8.45 Also, just because the settlement agreement includes a “plus GST if any” clause or a GST indemnity it does not mean that the recipient will return GST on insurance payments as they may mistakenly believe that the payment is not subject to GST. If the recipient of an insurance payment fails to return GST, they could be liable for penalties and interest if the error is subsequently identified. The third party could also be exposed in cases where the insured party goes out of business.

8.46 It could be difficult to adequately alert the potentially affected parties (or their advisors) of the issue, particularly as negotiating a large insurance settlement will be an unlikely or rare event for most GST-registered persons.

Application date

8.47 Any law change would apply prospectively from a future date after the date the relevant legislation was enacted (which could be in 2021).

8.48 We invite submissions on how much lead time submitters consider could be necessary (for example, following enactment of any new legislation) for the affected parties to prepare their systems in order to comply with the potential legislative options discussed above.

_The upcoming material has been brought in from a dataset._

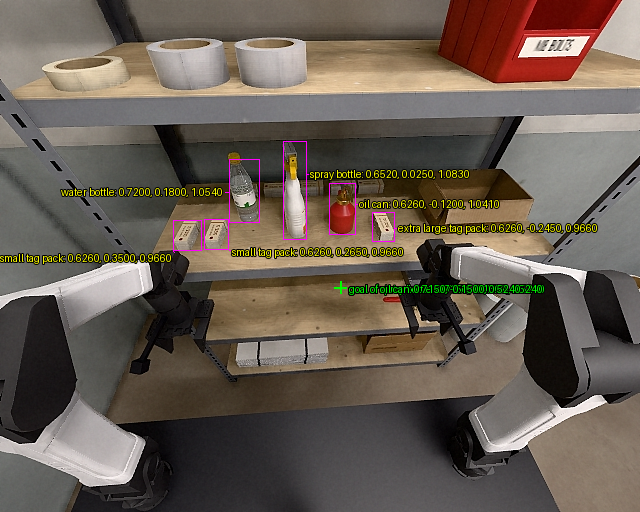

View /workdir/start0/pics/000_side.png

8.49 We also invite submissions on potential compliance costs and systems impacts of the policy options described above and if there are ways to design the proposed rules to mitigate some of these impacts.

Questions for submitters

  • When a damaged third-party receives an insurance or compensation payment is it difficult for them to determine whether or not the payment comes from an insurer?
  • In what situations does the problem occur and what information is available to assess the potential scale of the problem?
  • What are the costs, benefits and practical issues associated with the policy options? How much lead time would insurers or other affected parties need to implement these options?